Hello, here's next of my newbie questions. I have a template for some sort of documents, lets say a report in one file as an environment. It contains also a definition for a footer with an image. I'd like to have the image on some other path than documents together with the template so I have to use \setupexternalfigures, but is it possible to specify a path independently of the env file and document file location. I mean some kind of global variable $TEMPLATES_DIR. Is it also possible to set some global path, where context will search the env files and not to use the full path in document file? Is enviroment good aproach to define templates? I have read Han's document about project structure, but it does something a bit different I think. template file in some directory on the system: \startenvironment myreport ... \setupexternalfigures[directory=???] \setupfootertexts[{\externalfigure[mypic]}] ... \stopenvironment document file in some other directory: \enviroment myreport \starttext \stoptext best regards Jan -- Tato zpráva byla vytvořena převratnou poštovní aplikací Opery: http://www.opera.com/mail/
On 2012-06-08 "Jan Pohanka"
Is it also possible to set some global path, where context will search the env files and not to use the full path in document file?

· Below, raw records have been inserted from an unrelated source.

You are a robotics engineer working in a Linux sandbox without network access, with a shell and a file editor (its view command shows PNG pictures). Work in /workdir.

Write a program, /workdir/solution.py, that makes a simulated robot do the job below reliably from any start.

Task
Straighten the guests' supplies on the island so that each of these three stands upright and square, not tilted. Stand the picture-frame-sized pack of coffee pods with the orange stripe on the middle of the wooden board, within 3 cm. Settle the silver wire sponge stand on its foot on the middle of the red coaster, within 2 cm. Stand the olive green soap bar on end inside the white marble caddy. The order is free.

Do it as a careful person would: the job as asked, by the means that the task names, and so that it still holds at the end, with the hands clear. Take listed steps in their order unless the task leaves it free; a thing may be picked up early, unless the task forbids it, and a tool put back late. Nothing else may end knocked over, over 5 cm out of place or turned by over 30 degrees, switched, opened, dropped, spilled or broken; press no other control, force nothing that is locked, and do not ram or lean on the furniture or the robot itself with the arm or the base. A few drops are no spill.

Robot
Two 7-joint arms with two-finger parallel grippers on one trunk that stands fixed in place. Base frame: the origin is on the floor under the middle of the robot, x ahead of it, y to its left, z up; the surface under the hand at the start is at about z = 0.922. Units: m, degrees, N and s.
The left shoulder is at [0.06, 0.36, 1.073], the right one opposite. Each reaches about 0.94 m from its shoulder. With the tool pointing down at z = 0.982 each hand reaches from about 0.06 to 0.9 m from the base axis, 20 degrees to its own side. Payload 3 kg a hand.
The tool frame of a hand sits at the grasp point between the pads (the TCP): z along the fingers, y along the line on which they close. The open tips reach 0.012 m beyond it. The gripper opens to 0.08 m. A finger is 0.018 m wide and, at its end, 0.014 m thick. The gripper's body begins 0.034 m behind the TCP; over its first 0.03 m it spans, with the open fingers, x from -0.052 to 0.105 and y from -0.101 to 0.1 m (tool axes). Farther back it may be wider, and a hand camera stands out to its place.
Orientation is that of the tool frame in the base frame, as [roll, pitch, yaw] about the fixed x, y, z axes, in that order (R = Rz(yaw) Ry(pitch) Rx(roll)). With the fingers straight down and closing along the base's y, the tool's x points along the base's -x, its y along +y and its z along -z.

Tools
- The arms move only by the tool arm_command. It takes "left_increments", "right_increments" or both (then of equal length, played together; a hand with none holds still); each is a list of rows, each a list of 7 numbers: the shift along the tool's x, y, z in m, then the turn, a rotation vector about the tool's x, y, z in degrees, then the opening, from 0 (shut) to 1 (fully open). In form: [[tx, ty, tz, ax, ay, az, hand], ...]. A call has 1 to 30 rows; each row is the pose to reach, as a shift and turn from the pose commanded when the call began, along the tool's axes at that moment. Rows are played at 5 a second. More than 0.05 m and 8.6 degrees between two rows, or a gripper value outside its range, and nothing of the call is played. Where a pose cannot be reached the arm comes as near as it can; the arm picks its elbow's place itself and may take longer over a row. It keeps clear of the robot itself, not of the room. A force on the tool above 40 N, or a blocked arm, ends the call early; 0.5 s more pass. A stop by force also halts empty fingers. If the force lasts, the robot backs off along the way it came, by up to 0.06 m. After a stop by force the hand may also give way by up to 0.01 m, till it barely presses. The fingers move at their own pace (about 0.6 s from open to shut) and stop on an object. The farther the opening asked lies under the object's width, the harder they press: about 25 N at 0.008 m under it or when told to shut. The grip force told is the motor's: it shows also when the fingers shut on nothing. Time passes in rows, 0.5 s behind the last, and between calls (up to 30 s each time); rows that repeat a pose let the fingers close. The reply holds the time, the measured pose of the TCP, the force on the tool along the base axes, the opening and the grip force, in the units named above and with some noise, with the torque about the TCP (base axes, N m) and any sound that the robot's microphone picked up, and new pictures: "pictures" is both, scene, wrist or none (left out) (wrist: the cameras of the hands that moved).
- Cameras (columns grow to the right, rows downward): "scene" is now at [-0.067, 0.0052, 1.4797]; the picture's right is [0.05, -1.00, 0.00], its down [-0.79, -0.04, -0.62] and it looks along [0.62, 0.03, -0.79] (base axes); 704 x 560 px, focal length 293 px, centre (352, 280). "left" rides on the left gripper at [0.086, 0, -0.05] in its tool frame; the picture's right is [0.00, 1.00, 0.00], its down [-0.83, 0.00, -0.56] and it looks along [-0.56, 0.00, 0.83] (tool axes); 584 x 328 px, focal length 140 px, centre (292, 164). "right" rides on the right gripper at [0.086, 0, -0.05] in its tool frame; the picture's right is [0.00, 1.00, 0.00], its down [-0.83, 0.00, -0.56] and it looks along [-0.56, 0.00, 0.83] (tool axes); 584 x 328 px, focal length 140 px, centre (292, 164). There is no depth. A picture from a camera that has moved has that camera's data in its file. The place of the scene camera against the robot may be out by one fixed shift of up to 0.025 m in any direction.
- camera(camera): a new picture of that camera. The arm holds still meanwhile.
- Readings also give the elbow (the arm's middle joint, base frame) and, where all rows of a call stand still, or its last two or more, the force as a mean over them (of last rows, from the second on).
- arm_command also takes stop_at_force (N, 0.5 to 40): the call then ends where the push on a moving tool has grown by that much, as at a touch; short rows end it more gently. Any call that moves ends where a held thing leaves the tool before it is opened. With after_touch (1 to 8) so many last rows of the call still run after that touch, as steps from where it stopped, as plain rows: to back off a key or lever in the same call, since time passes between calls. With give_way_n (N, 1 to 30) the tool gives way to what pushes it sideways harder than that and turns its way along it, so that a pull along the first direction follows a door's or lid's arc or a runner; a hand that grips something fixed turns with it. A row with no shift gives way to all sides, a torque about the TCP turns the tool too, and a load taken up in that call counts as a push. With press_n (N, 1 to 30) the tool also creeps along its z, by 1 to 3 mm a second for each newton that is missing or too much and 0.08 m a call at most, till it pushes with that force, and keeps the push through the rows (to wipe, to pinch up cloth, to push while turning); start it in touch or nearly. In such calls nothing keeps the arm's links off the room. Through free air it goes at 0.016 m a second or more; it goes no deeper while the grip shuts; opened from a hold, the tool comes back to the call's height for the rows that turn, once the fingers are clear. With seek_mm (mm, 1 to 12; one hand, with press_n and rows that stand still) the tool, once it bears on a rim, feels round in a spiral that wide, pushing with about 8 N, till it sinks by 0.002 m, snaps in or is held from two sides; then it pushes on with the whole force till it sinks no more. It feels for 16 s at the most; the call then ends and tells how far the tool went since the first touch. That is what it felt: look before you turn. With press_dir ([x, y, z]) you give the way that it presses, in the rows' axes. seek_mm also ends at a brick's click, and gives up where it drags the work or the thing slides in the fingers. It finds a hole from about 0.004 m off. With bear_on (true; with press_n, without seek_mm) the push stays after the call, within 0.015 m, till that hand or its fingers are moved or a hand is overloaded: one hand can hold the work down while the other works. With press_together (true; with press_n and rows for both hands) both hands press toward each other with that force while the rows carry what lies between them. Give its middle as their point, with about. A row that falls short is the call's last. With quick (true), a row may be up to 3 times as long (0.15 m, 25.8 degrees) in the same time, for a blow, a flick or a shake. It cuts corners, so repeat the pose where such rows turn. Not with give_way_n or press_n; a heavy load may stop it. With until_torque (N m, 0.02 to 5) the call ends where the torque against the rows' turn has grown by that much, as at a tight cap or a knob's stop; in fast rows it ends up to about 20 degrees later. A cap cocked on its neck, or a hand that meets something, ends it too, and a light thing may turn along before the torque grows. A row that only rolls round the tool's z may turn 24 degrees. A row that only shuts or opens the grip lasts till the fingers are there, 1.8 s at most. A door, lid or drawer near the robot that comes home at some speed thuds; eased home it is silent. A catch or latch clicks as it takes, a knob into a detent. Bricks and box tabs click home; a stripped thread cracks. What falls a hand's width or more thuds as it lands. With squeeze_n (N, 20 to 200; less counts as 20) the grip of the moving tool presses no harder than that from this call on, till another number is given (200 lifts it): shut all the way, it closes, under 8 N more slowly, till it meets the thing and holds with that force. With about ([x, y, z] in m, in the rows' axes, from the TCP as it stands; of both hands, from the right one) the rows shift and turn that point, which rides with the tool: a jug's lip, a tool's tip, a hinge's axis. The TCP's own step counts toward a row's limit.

Put the files in your local texmf directory: $HOME/texmf/
Is enviroment good aproach to define templates?
For general document templates I create modules. They define the entire document layout. Everything except the content. This makes sense if the layout is likely to be reused. I use environments to define individual parts of the layout eg. font setups, header setup, etc. If the document layout unique to this particular document I often only use environments.
template file in some directory on the system: \startenvironment myreport ... \setupexternalfigures[directory=???] \setupfootertexts[{\externalfigure[mypic]}] ... \stopenvironment
External figures are also found in the local texmf directory. Marco
participants (2)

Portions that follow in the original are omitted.